Тем временем Джорджия подняла Четырку на вытянутых руках и улыбнулась, любуясь его маленькой мохнатой мордочкой и блестящими гла́зками.

– Даже не верится, что этот малыш – твоя собака. Он просто прелесть. Интересно, как вы оба выглядите, когда ты выгуливаешь его на улице? Женщины, наверное, так и падают, стоит им увидеть вас вместе.

Я улыбнулся, и Джорджия ткнула меня пальцем в щеку.

– Спрячь свои ямочки, Ярвуд! Сейчас я больна и не в силах сопротивляться. И вообще, демонстрировать их мне при каждом удобном и неудобном случае – это не… неспортивно!

– Я все понял, мэм. Больше не повторится. – Я улыбнулся еще шире, постаравшись продемонстрировать ей то, что ей так нравилось.

Джорджия погладила Четырку по голове и почесала за ухом.
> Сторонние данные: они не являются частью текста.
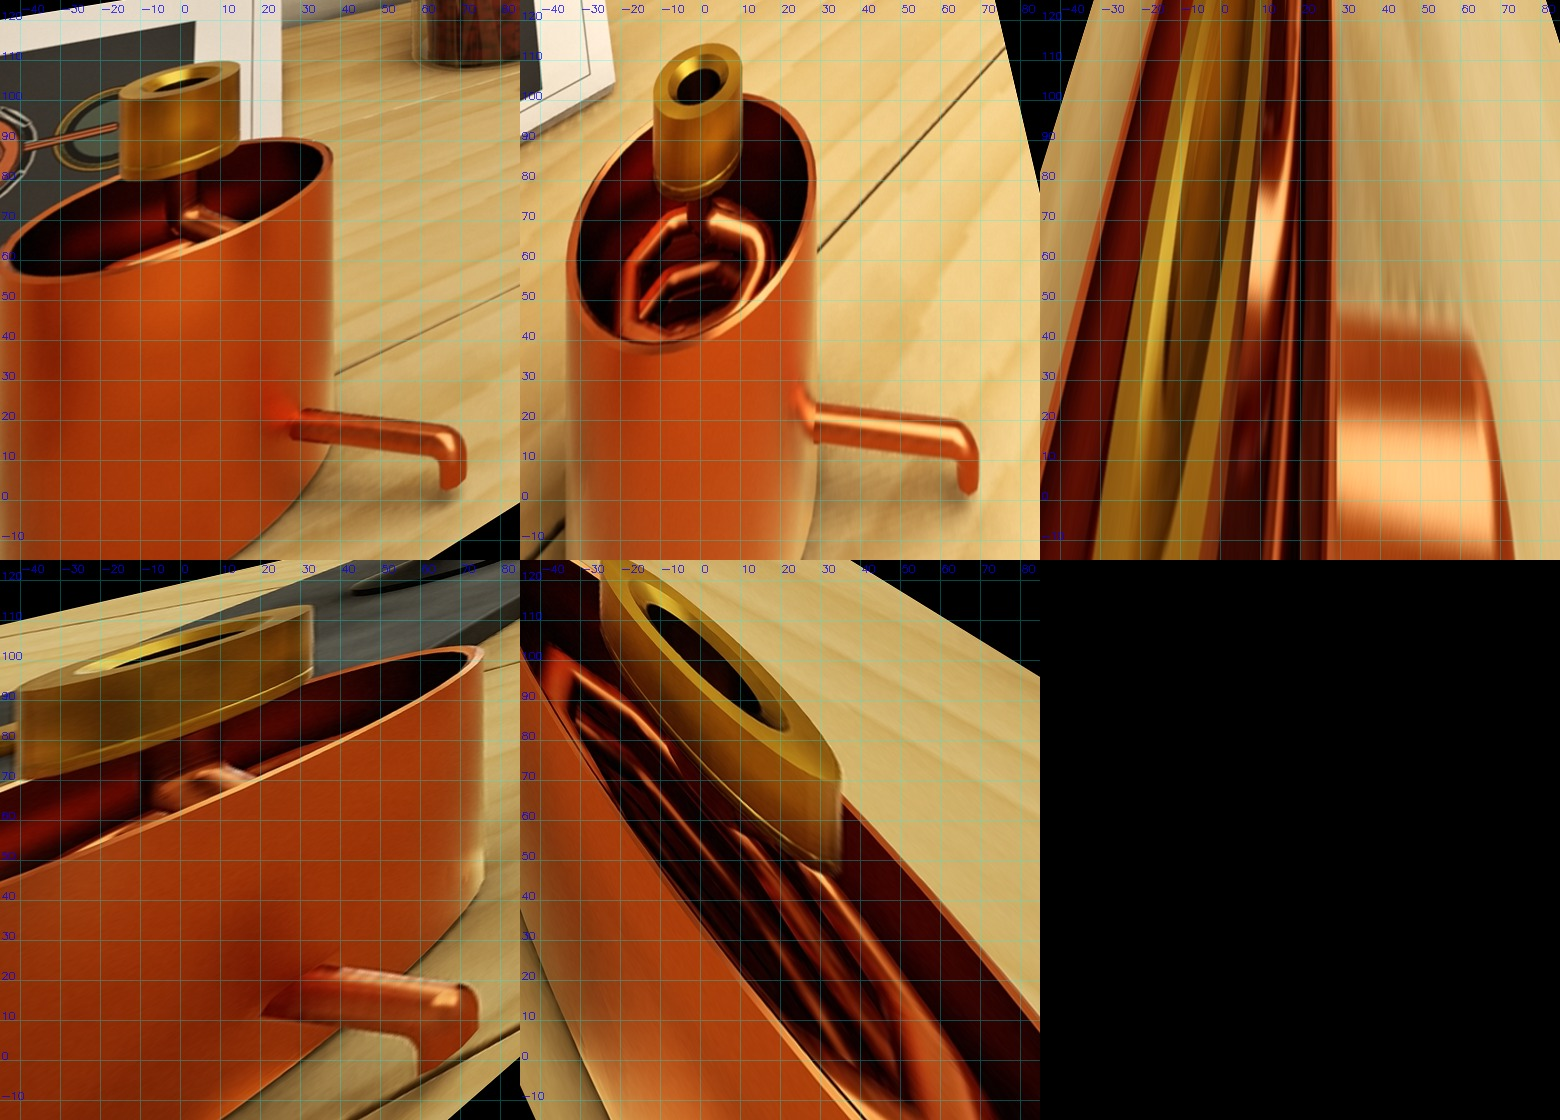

– Удивительно, что твоя вечеринка уже закончилась. Ведь сейчас нет еще и девяти. Или вы соблюдаете режим, как все спортсмены?

Я покачал головой.

– Она не закончилась. Я просто улизнул… ненадолго.

– Ты удрал со своего дня рождения?

Я пожал плечами.

– Думаю, этого никто не заметил. Когда я уходил, на столе оставалось еще много вина и закусок.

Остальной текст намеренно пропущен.